Jim Austin has just posted the following comment on his Stereophile column. (Click here for link.)

That first sentence is a doozy: "To summarize, MQA is lossless at all frequencies where music (and music-related sounds) exist."

Clearly, he is just trolling us now.
View attachment 343212
He now has my sincere response.
LOL So not only has Stereophile locked out any and all comments from their readers but also have now removed all older user posts. Click on the link for my post above and you'll only get,
"Page not found
The requested page could not be found. "

I've been a paid subscriber since sometime in the early 1980s, shouldn't I be allowed to post my opinion?
Since Mr Austin doesn't have the power to censor me here I will just quickly repeat MHO

"Stereophile has had its head on backwards towards surround sound ever since J. Gordon Holt left over the issue, and the loss of Kal's Rubinson's "In The Round" put the final nail in its coffin at that magazine. [ASR OP Note just fyi: Kal has said that it was he who decided to sunset his column.] While over at The Absolute Sound multich coverage continues and expands with things like Robert Harley's October 2023, eight page article on the building of the new HT/Music room in his home."
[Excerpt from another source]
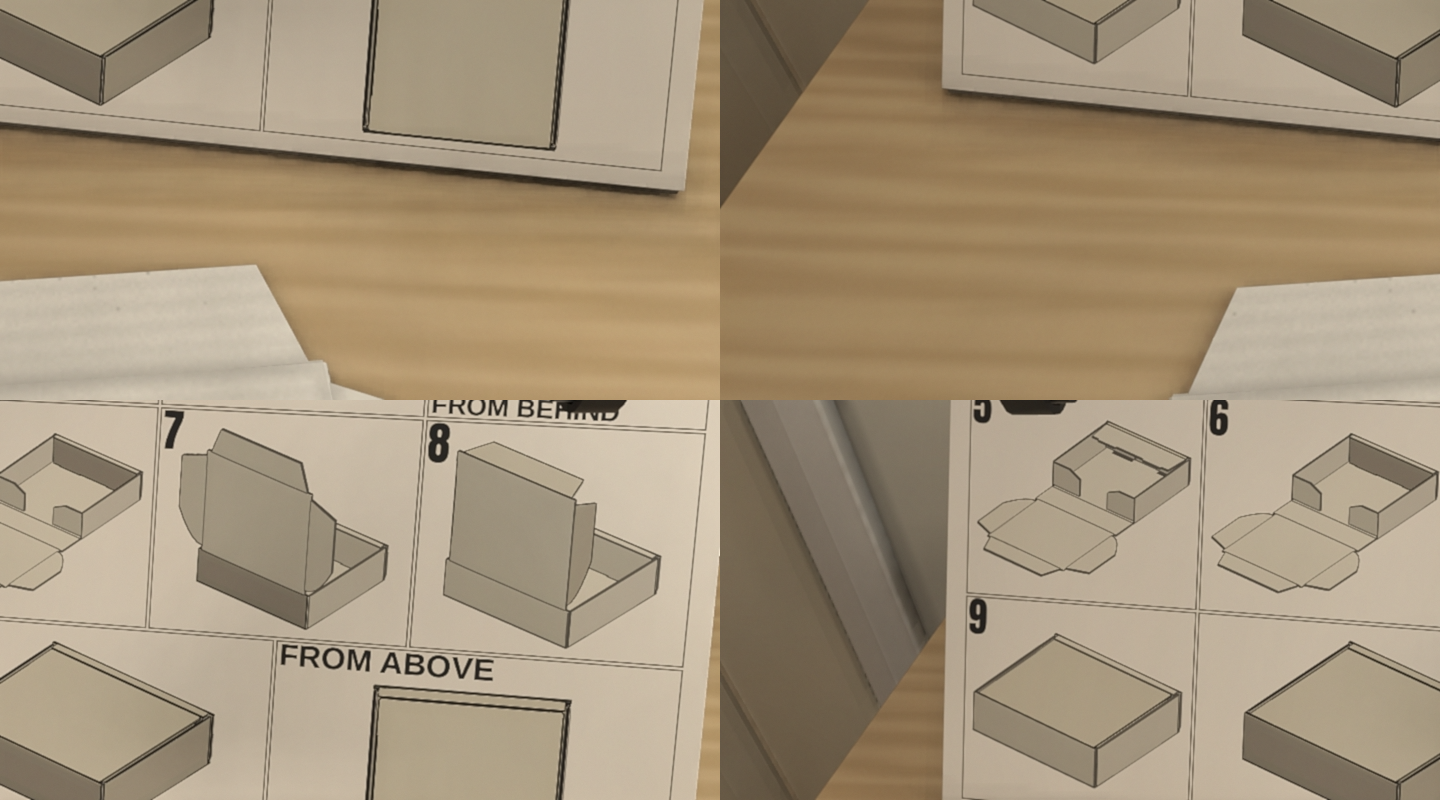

"Mr Austin, your short sighted vision of High Fidelity's SOTA is slowly leading the magazine into the stone age and its demise. I highly suggest you step down and turn the reins over to someone with a wider view of High Performance Audio." -- Sal1950"

Update, yes over at The Absolute Sound, a number of writers there continue to review multich sound goings on and multich new music releases in the music section.
 
not only has Stereophile locked out any and all comments from their readers but also have now removed all older user posts.
Yes, I noticed that some time ago. I'm guessing that advertisers put pressure on them to do something about all the comments debunking the poetica esoterica magica reported in the reviews and claimed in the advertising.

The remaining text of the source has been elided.